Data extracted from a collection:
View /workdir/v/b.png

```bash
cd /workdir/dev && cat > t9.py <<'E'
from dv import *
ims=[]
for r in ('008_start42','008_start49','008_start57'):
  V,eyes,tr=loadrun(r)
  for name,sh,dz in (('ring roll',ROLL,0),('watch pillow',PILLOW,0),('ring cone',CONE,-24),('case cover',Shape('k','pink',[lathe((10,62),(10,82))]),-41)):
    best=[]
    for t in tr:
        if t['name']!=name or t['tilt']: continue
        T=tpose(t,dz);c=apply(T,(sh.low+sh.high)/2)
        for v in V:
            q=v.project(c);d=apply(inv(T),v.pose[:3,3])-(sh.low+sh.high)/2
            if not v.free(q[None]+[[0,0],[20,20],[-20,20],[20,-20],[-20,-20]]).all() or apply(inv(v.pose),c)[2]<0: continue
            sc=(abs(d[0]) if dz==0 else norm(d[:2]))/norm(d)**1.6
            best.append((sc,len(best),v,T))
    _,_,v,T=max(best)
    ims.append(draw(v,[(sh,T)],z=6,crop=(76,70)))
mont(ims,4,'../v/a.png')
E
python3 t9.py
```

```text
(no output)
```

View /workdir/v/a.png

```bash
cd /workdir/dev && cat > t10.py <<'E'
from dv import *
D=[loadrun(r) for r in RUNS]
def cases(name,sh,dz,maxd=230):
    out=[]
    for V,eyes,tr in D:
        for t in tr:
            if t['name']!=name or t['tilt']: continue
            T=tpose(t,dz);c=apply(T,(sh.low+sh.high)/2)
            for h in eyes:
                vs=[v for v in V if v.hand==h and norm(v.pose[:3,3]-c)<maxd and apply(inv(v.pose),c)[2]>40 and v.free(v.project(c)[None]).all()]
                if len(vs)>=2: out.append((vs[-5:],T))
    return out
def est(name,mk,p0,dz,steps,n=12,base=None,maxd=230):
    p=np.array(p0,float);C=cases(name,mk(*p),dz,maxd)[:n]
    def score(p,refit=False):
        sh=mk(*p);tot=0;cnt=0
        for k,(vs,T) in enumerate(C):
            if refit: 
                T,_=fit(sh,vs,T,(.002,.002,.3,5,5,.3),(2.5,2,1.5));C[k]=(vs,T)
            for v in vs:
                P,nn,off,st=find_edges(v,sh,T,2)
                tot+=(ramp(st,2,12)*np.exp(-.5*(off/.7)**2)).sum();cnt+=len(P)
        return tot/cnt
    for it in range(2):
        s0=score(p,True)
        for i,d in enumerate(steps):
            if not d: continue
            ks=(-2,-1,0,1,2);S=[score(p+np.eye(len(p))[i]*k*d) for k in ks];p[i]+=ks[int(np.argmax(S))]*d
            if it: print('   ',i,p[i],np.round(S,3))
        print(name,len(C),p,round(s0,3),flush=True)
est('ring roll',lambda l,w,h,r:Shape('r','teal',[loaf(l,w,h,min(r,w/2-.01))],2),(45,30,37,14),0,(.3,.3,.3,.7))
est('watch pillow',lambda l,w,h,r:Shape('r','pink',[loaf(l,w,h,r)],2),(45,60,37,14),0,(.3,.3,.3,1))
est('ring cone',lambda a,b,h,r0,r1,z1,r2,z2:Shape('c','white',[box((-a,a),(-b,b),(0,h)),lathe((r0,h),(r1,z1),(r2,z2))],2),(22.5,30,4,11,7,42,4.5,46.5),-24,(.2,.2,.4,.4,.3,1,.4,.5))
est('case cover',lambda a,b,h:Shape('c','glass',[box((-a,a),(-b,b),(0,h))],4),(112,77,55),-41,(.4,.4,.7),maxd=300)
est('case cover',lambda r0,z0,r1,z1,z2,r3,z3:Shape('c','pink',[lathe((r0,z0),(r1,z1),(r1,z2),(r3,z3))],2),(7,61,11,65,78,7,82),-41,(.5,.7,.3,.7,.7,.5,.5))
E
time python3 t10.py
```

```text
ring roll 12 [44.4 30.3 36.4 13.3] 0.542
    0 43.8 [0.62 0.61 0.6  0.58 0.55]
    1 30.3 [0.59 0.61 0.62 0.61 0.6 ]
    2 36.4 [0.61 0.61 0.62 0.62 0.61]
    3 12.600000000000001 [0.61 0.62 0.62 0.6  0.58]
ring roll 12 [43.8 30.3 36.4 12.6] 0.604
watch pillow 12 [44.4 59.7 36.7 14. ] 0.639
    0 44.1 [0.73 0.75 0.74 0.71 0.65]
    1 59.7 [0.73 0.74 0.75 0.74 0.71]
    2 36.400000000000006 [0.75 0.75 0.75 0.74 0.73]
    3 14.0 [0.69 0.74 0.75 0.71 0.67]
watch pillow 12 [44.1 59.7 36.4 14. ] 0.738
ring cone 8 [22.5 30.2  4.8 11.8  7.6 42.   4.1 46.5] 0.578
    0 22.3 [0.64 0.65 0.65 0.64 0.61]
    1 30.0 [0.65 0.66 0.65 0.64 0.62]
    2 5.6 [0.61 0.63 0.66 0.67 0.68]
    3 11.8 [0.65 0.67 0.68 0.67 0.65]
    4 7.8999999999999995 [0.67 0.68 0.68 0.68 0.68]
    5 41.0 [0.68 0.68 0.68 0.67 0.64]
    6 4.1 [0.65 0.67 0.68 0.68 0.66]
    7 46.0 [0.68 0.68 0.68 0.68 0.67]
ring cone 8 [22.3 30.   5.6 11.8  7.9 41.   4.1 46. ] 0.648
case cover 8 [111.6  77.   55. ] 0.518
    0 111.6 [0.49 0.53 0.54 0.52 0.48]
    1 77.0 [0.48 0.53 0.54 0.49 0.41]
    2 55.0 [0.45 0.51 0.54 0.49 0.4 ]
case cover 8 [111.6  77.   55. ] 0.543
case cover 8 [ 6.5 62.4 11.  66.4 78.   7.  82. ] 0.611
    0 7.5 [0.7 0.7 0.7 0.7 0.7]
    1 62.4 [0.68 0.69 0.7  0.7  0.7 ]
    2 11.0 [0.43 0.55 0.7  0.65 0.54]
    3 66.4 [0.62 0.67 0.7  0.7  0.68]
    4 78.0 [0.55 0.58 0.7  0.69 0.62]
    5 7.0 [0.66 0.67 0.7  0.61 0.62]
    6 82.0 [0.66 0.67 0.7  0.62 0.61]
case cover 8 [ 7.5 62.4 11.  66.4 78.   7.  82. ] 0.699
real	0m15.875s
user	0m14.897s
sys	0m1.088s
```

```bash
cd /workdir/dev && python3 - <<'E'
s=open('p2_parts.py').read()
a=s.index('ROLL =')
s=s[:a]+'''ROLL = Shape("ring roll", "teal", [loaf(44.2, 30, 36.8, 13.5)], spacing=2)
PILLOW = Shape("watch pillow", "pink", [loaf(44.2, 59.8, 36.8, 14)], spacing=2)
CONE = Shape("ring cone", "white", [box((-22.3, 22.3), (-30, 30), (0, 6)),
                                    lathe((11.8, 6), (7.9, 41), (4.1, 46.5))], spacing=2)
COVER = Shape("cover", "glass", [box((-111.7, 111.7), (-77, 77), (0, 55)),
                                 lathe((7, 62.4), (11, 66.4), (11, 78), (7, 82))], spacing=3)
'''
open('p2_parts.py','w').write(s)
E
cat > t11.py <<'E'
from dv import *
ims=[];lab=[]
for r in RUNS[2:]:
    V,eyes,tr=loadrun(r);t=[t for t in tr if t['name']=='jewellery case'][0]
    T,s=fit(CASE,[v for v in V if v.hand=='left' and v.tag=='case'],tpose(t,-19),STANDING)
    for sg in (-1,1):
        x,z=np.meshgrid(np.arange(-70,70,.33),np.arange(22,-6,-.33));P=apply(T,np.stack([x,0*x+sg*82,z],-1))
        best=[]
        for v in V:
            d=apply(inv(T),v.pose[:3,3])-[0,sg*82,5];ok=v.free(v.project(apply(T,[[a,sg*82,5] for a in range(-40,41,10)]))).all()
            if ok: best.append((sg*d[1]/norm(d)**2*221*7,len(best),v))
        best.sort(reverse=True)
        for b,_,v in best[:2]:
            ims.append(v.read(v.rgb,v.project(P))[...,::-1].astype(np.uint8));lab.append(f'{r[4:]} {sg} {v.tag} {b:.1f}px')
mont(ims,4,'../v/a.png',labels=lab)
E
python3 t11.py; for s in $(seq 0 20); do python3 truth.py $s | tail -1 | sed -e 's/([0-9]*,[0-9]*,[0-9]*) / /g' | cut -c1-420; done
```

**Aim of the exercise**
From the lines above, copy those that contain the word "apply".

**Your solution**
        T=tpose(t,dz);c=apply(T,(sh.low+sh.high)/2)
            q=v.project(c);d=apply(inv(T),v.pose[:3,3])-(sh.low+sh.high)/2
            if not v.free(q[None]+[[0,0],[20,20],[-20,20],[20,-20],[-20,-20]]).all() or apply(inv(v.pose),c)[2]<0: continue
            T=tpose(t,dz);c=apply(T,(sh.low+sh.high)/2)
                vs=[v for v in V if v.hand==h and norm(v.pose[:3,3]-c)<maxd and apply(inv(v.pose),c)[2]>40 and v.free(v.project(c)[None]).all()]
        x,z=np.meshgrid(np.arange(-70,70,.33),np.arange(22,-6,-.33));P=apply(T,np.stack([x,0*x+sg*82,z],-1))
            d=apply(inv(T),v.pose[:3,3])-[0,sg*82,5];ok=v.free(v.project(apply(T,[[a,sg*82,5] for a in range(-40,41,10)]))).all()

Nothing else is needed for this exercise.